Jake took a step back, looked her over slowly from head to toe. “We can take care of that with ease.”

“I don’t even know how to—” she blushed “—how to handle the, uh, the end of the evening thing.”

“The…?” He colored. “Oh.”

“Exactly. I mean, it was simple enough, last night. When your friend—”

“Archer’s no friend of mine,” Jake said grimly.

“The point is, when he, uh, when he tried to, you know, kiss me, I just put my hands up, the way you do in karate—”

Jake began to laugh. “I’d have given anything to have seen that.”

“But—but if a man tried to kiss me and I wanted him to, I’d just mess it up. I’d—”

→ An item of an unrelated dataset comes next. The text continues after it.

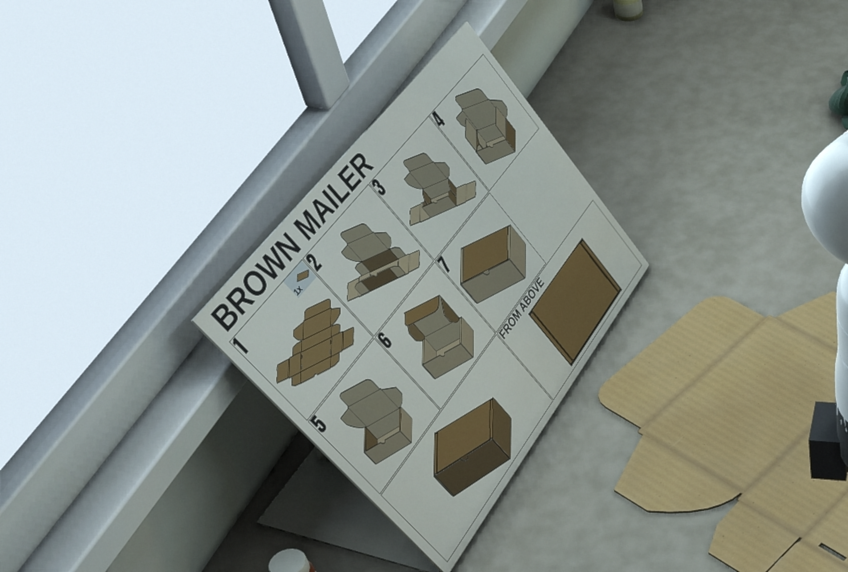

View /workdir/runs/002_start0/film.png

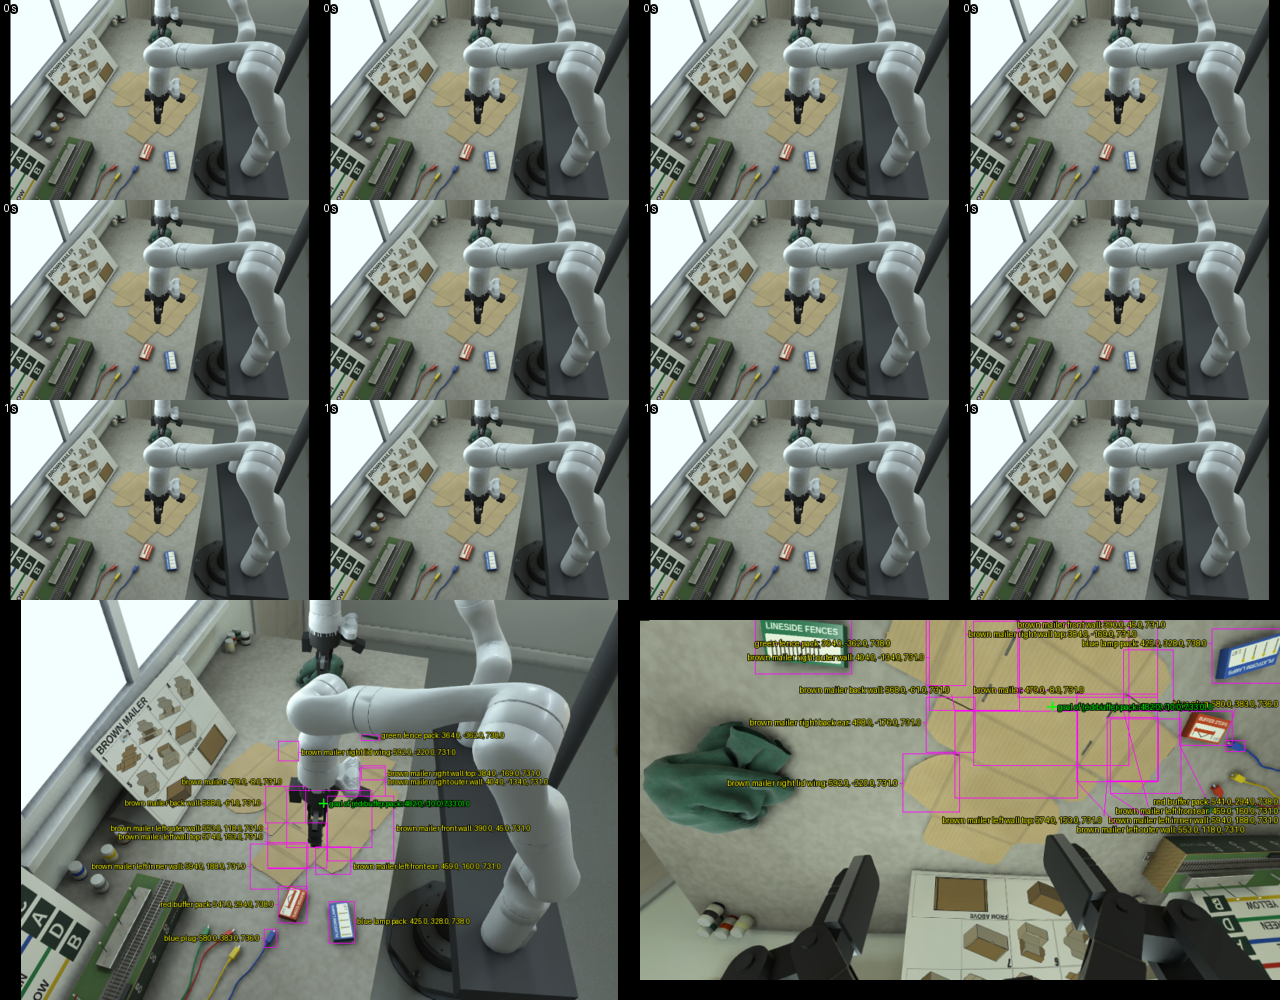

He felt his body tighten. “You mean you’ve never…” He cleared his throat, did a mental ten-count, reminded himself that Emily was a sparrow, not a thrush, and his lifelong preference was for songbirds. “Well,” he said briskly, “never mind. I’ll teach you everything you need to know. How to talk with a man. How to dress for him. How to make him want you, and only you.”

“I don’t know. It all seems to—so—”

“I’ll teach you all you need to know, Emily.” Jake’s voice roughened. “Including how to conduct yourself at the end of the evening.”

Color swept into her face. “I can’t believe I told you that,” she whispered. “I feel so foolish!”

“I’ll teach you,” Jake said gently. He reached down, clasped her shoulders and lifted her to her feet. “You’ll see. I’m an excellent teacher.”

So saying, he bent his head, took Emily’s face in his hands, and covered her mouth with his.